The "Homebody" is a middle-class London housewife who shares with the
audience her utter fascination with the ancient city of Kabul, her
estrangement from her family and her near-psychotic obsession with
words. "She is telling a couple of stories at once, but all leading
to making a decision," Cleary says.
"I'm more of a patter-song type person, and this is an aria," Cleary
observes. "There are sentences that are half a page long." She began
practicing the monologue on her long commutes and credits director
John Vreeke with guiding her through the thicket in rehearsals.

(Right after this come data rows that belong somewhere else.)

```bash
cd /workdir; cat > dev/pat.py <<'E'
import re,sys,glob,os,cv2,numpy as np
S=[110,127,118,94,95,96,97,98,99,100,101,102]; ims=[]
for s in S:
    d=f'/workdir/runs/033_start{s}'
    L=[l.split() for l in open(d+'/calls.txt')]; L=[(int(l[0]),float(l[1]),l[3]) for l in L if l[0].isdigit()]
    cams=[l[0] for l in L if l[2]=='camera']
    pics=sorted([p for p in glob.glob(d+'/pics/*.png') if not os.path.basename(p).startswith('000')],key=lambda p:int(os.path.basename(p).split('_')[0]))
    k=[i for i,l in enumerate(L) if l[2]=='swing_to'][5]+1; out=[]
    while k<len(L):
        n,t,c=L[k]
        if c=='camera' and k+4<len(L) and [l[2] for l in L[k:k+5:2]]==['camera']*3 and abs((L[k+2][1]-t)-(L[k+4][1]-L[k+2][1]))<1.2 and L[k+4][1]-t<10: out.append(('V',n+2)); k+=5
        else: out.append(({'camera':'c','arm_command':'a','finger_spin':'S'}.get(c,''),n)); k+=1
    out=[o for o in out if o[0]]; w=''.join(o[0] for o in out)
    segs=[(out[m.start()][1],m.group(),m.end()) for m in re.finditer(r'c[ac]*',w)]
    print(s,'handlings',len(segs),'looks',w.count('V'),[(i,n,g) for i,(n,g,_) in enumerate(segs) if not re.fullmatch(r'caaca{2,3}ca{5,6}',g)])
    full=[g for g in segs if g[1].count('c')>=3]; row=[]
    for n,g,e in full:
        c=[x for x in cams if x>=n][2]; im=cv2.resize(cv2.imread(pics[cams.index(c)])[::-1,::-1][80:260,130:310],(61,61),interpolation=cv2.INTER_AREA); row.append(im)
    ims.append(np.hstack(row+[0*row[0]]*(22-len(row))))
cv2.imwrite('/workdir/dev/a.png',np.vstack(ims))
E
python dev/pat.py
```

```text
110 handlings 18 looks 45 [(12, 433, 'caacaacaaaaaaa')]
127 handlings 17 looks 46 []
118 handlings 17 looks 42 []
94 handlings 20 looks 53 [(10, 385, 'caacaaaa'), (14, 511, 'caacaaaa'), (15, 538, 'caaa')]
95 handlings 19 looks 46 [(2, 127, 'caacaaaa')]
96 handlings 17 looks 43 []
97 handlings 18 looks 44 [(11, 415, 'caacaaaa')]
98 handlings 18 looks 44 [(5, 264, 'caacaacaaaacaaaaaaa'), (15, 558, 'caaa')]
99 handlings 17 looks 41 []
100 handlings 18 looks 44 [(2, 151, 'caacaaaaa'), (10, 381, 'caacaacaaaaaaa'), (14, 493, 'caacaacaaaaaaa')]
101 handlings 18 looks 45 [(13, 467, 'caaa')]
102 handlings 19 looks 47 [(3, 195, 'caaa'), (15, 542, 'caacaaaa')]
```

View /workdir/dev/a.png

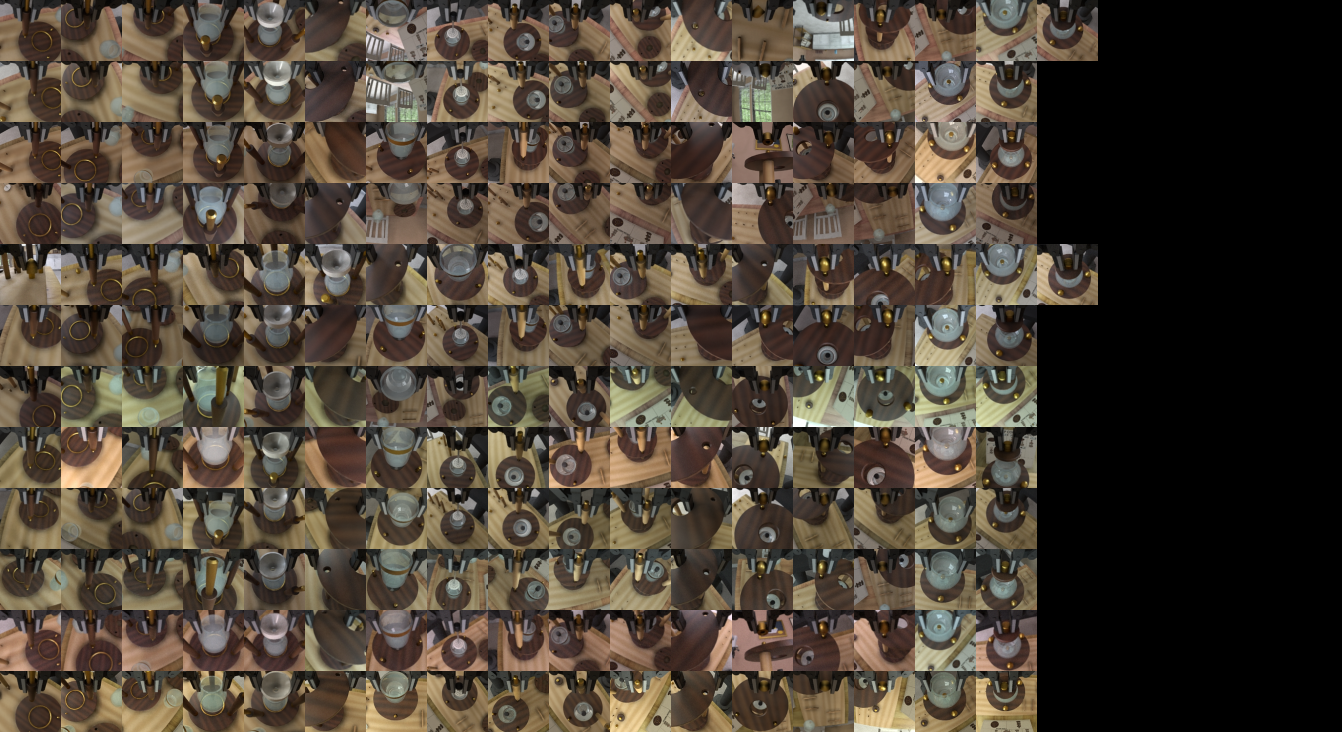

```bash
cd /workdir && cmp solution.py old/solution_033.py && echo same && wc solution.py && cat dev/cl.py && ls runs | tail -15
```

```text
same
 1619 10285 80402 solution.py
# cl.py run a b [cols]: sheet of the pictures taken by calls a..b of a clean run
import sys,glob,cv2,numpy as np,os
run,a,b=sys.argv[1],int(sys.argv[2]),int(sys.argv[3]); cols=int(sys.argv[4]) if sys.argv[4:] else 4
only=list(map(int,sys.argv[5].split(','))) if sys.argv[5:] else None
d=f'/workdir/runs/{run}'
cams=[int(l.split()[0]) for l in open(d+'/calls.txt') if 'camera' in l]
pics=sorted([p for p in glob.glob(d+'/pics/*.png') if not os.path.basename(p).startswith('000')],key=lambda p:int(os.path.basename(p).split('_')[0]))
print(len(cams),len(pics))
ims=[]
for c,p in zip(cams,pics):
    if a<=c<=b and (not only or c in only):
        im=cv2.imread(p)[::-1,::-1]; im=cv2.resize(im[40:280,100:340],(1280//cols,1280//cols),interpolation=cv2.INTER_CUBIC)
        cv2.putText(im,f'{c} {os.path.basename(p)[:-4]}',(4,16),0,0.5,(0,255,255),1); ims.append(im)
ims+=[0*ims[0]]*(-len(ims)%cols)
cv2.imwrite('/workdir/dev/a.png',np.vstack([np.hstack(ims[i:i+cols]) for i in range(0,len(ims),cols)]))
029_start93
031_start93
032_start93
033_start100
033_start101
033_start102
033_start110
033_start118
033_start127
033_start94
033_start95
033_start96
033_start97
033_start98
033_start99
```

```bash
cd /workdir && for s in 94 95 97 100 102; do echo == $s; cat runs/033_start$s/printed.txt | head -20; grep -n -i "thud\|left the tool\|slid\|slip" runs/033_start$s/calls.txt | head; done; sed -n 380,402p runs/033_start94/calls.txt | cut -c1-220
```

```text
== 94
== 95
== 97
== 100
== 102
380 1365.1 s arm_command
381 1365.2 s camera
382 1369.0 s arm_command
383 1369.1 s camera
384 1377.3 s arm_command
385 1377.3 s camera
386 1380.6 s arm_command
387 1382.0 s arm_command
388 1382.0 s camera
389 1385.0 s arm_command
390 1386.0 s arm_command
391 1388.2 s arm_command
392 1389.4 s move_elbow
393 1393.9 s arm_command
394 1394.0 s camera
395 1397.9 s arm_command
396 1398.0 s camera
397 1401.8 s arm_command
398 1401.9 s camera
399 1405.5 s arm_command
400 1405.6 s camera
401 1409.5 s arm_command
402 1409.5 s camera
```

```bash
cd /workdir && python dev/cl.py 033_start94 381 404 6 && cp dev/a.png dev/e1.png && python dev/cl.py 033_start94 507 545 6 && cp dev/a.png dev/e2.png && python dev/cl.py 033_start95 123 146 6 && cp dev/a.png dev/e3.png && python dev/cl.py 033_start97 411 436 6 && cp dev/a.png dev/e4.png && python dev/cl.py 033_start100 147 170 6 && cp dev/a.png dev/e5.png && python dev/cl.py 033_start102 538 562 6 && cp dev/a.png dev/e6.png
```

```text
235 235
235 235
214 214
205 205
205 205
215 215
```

Woolly Mammoth's production with Theater J runs through April 11 at
the D.C. Jewish Community Center.
Cleary has been acting on Washington area stages for about 25 years.
Frequent theatergoers will remember her perfectly timed delivery in
productions of "The Women" at Studio Theatre and Arena Stage, where
she also did "Expecting Isabel." She's become known for comic roles.
"I think I kind of become whatever I need to become in a role,"
Cleary says. "I never thought of myself as a comic actress, and I was
always amazed that people didn't think there was a matching flipside
to that."
In May she will appear in "The Cripple of Inishmaan" at Studio and
may rejoin "Shear Madness" after that. "I am going to treat my career
like I do my yoga classes," Cleary says. ". . . I'm going to keep
becoming more and more limber, more and more able -- until I can't."